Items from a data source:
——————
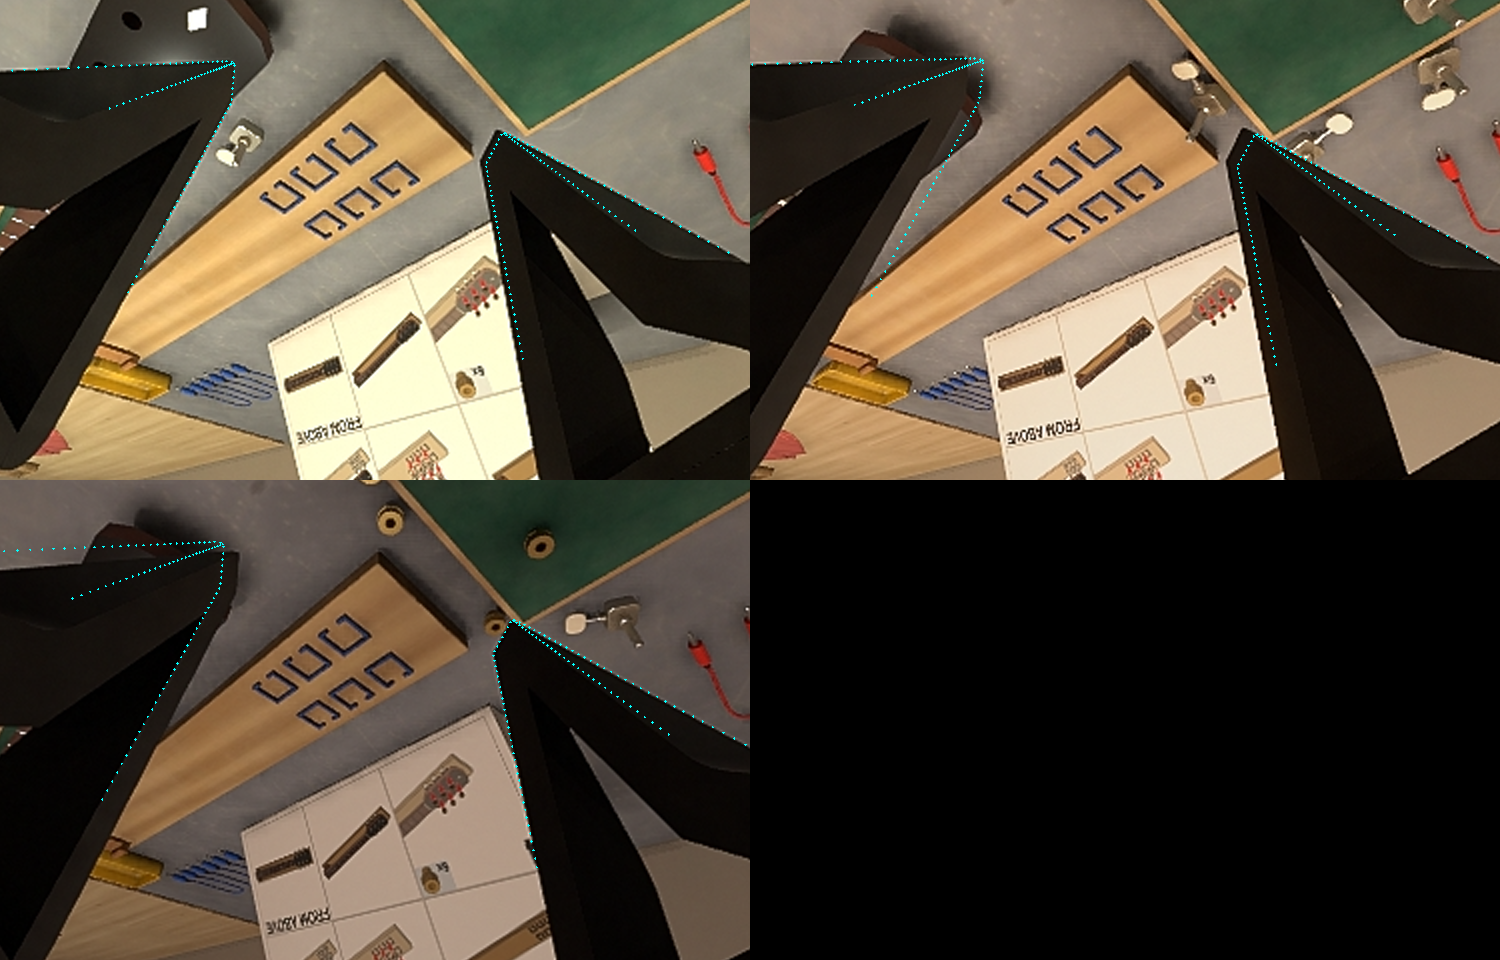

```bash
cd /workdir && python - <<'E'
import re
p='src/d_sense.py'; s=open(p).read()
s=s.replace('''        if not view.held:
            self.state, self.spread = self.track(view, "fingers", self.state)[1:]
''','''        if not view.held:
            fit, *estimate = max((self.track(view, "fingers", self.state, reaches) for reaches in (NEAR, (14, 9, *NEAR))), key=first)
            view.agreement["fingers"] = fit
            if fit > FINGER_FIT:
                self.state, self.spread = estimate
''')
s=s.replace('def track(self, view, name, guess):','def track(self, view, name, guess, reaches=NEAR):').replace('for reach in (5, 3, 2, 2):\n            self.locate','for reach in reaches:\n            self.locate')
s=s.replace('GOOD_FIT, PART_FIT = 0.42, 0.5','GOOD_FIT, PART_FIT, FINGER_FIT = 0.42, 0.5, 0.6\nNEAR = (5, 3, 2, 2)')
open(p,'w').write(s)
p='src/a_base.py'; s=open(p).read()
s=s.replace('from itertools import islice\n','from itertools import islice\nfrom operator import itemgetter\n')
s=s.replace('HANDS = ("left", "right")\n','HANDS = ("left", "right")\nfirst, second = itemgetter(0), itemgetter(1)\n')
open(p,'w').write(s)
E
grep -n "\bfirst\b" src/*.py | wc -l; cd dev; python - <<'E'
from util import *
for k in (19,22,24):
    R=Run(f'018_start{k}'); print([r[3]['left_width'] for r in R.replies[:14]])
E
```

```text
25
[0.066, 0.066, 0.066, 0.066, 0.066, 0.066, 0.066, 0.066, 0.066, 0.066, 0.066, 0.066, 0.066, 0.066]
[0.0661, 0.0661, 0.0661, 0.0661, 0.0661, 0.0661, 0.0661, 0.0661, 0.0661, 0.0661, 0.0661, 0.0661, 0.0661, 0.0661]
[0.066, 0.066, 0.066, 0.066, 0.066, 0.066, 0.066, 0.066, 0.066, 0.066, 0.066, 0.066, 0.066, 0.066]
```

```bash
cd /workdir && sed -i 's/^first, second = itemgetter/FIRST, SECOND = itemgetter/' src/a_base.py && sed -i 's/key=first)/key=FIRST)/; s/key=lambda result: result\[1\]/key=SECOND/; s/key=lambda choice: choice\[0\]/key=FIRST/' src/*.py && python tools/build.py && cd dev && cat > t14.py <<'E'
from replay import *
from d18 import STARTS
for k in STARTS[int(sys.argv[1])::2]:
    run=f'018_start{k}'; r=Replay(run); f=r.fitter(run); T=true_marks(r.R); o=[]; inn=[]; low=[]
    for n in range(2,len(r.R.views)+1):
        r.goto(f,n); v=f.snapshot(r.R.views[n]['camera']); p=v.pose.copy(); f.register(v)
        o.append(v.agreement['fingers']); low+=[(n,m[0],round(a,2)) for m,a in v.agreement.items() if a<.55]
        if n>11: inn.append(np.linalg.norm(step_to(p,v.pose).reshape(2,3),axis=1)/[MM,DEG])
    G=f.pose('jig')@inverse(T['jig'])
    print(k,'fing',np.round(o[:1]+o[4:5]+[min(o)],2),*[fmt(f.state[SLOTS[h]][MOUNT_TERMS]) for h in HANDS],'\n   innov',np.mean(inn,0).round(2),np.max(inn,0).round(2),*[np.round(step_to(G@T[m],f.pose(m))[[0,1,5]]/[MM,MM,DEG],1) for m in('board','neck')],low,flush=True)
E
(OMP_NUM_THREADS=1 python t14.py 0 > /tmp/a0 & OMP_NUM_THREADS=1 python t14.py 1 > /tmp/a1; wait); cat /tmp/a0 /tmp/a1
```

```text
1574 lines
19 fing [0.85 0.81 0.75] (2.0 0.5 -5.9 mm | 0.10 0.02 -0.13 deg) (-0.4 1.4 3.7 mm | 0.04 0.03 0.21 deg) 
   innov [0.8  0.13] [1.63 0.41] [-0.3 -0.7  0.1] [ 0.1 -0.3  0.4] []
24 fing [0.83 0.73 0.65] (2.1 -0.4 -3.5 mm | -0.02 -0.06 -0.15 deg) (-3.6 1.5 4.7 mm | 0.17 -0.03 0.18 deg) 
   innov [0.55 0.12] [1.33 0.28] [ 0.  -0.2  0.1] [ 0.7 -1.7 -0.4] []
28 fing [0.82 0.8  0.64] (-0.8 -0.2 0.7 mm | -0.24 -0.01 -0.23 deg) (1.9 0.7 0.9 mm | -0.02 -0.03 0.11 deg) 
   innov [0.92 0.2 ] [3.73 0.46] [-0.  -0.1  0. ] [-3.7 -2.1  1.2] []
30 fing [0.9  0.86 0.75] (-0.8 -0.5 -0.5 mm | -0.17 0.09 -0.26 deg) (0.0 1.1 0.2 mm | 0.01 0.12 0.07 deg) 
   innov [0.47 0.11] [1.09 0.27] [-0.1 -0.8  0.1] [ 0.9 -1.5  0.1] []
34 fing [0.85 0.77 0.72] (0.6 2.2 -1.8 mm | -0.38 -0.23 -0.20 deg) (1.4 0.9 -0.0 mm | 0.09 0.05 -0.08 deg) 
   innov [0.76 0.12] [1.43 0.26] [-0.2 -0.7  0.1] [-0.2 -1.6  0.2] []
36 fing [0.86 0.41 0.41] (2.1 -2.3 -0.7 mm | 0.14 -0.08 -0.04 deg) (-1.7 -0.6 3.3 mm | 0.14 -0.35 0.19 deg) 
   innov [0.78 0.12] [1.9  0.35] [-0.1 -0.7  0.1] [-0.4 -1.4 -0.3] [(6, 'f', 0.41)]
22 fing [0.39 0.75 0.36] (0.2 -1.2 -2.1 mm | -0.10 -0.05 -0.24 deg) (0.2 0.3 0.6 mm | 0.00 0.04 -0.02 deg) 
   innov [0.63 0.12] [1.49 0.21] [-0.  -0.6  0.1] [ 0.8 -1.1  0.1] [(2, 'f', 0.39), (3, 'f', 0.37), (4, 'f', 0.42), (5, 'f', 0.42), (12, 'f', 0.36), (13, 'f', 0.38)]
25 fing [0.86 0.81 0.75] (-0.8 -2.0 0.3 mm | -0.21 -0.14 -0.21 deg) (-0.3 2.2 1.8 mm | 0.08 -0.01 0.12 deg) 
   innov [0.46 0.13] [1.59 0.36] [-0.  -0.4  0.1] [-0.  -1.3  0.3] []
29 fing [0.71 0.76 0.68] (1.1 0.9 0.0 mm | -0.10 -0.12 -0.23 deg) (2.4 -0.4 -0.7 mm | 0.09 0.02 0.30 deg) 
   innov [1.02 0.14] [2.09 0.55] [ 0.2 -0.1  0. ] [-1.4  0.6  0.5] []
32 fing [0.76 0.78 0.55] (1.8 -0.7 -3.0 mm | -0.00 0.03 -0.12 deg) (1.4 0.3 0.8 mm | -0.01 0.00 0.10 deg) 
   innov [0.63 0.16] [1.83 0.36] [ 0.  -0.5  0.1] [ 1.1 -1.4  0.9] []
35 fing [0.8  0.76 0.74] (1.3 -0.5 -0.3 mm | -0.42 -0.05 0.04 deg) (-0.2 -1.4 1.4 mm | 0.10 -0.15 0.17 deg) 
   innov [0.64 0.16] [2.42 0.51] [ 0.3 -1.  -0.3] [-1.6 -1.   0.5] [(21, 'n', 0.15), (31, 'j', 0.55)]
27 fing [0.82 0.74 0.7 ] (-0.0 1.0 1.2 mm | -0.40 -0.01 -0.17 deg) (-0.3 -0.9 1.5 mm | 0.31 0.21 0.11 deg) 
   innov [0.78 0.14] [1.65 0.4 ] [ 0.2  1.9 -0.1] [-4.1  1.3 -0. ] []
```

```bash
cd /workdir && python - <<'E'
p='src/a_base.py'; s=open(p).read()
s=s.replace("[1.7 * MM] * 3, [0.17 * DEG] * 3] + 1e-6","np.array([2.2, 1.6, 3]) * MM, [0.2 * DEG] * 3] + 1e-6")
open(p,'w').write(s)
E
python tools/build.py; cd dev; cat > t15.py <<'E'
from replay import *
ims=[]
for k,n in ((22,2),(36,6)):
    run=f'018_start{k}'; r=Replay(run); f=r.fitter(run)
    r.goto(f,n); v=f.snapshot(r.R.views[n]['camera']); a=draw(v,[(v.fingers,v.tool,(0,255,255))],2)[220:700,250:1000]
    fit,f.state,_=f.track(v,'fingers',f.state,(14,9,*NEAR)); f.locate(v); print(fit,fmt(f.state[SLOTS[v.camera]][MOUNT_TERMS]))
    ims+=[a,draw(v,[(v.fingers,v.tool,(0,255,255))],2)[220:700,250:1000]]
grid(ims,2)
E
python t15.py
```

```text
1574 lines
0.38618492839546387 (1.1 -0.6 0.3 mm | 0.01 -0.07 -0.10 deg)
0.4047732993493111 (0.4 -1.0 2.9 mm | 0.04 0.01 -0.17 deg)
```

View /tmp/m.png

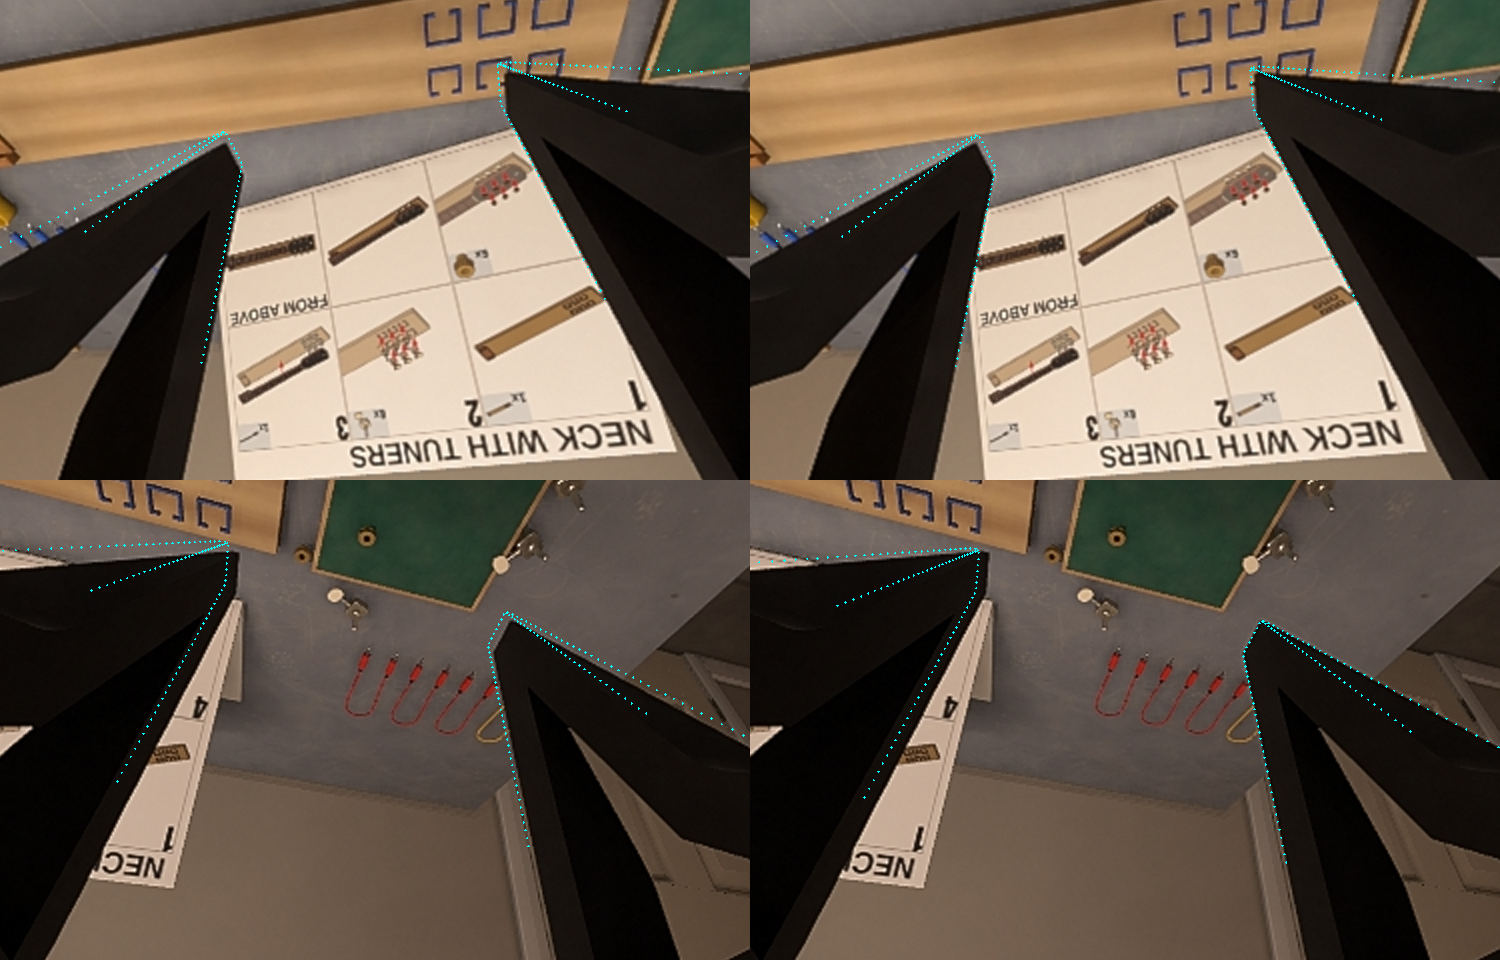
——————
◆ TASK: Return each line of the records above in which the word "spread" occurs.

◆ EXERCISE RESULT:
            self.state, self.spread = self.track(view, "fingers", self.state)[1:]
                self.state, self.spread = estimate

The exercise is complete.